An in-depth discussion of these issues would be beyond the scope of this blog post, (and indeed one of the things that has kept me from blogging in recent weeks has been my work on a detailed law review article for George Mason University’s Journal of Law Economics and Policy that does discuss many of these developments in detail).  In broad outlines the most significant changes (at least in my humble opinion) were as follows. 

(1)     The power to dismiss a case based on the public disclosure bar (found at 31 U.S.C. 3730(e)(4)(A))is back in the hands of the Department of Justice, which is where it belonged all along.  The new public disclosure bar reads “the Court shall dismiss an action or claim under this section, unless opposed by the Government, if substantially the same allegations or transactions alleged in the action or claim were publicly disclosed.”  The underlined portion is new, and gives the DOJ the power to decide if the relator beings something to the table such that he or she should be allowed to share in the recovery.

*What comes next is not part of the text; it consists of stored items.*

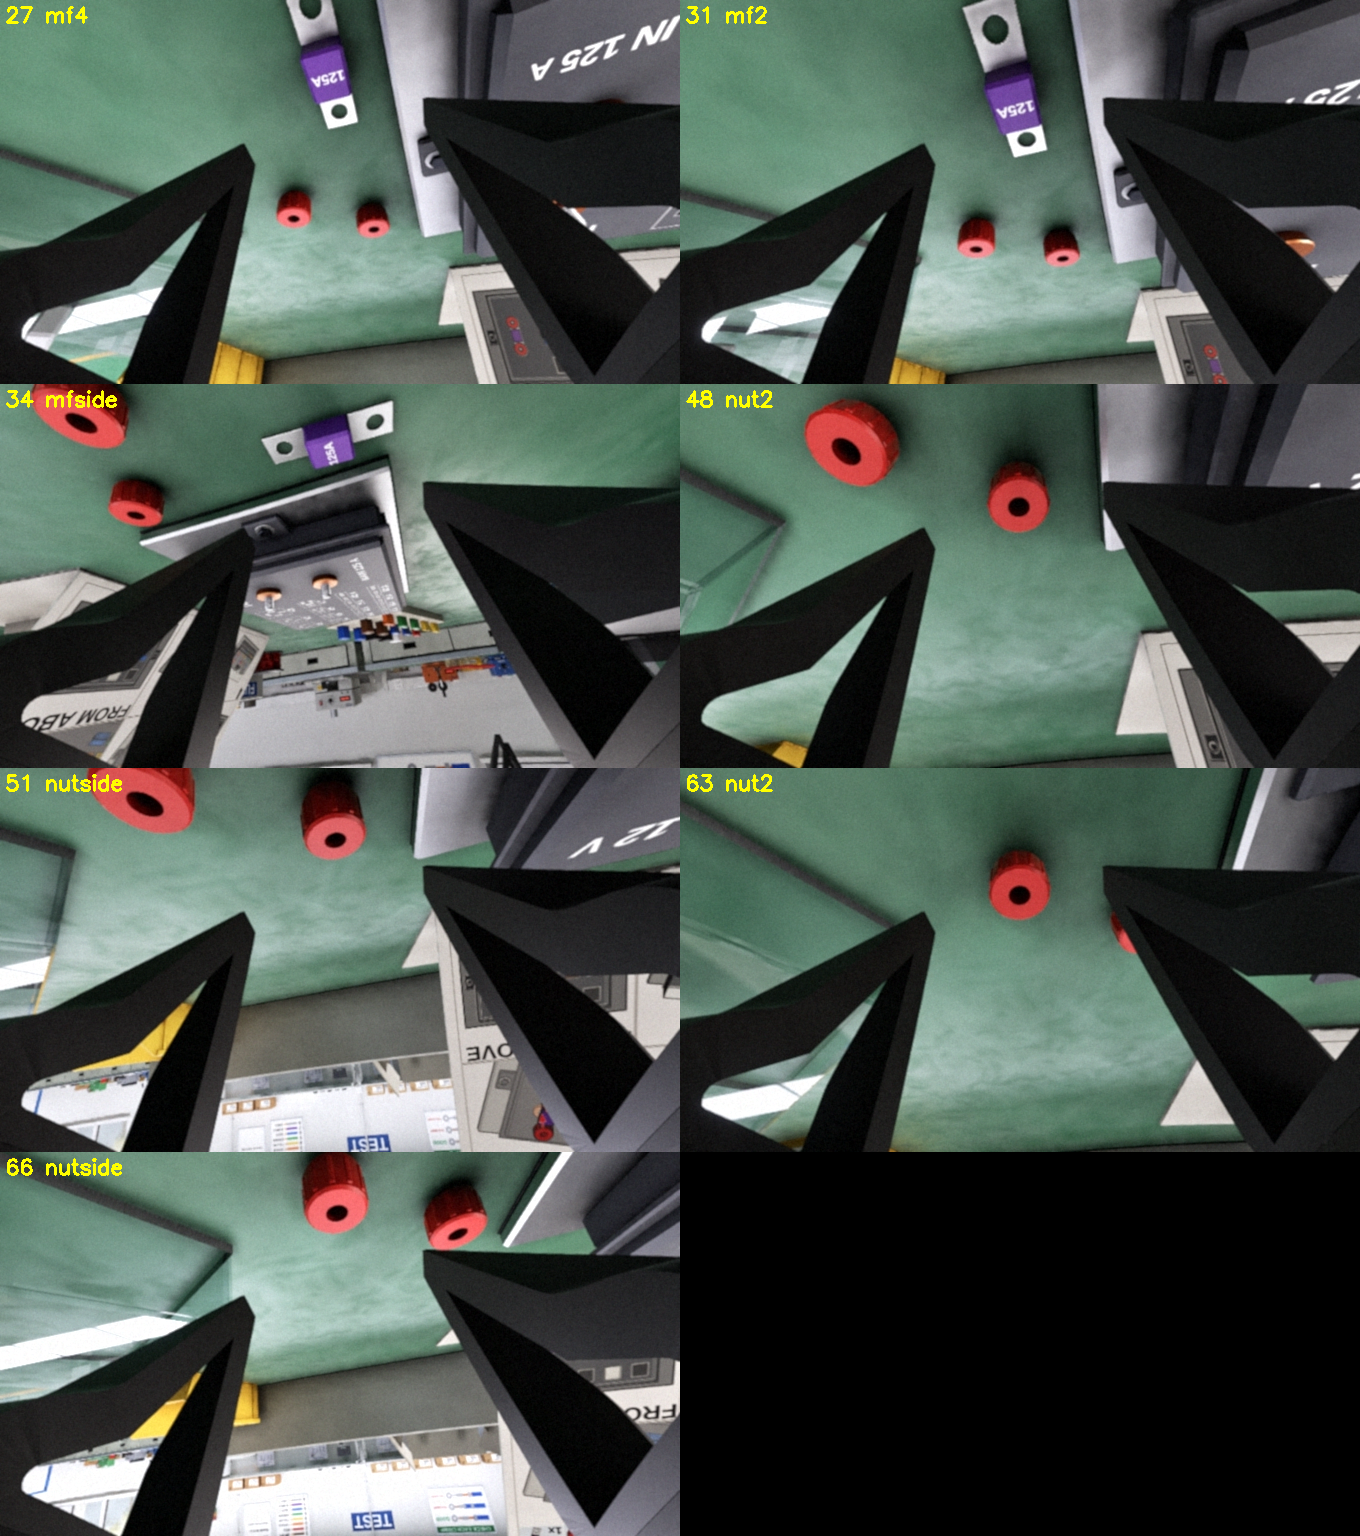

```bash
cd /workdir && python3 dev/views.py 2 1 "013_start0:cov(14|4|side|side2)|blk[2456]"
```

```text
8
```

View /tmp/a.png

(2)      The “original source” exception to the public disclosure bar is expanded by the PPACA to include any relator who can add “knowledge that is independent of and materially adds to the publicly disclosed allegations or transactions … “

(3)        PPACA makes it clear that retention of overpayments by health care providers is unlawful, and lays down strict new guidelines for the return of overpayments.  I will have quite a bit to say about this in my law review article, so stay tuned for that. 

In addition to the above changes, there are a number of other significant changes.  For example, the recent Supreme Court decision in Graham County v. U.S. ex rel Wilson, No. 08-304, Slip Opinion issued on March 30, 2010) is legislatively overruled, and now relators can, in some instances, bring cases based on information disclosed in state and local government publications.    

The last year has seen big changes indeed for the FCA–all of them for the better.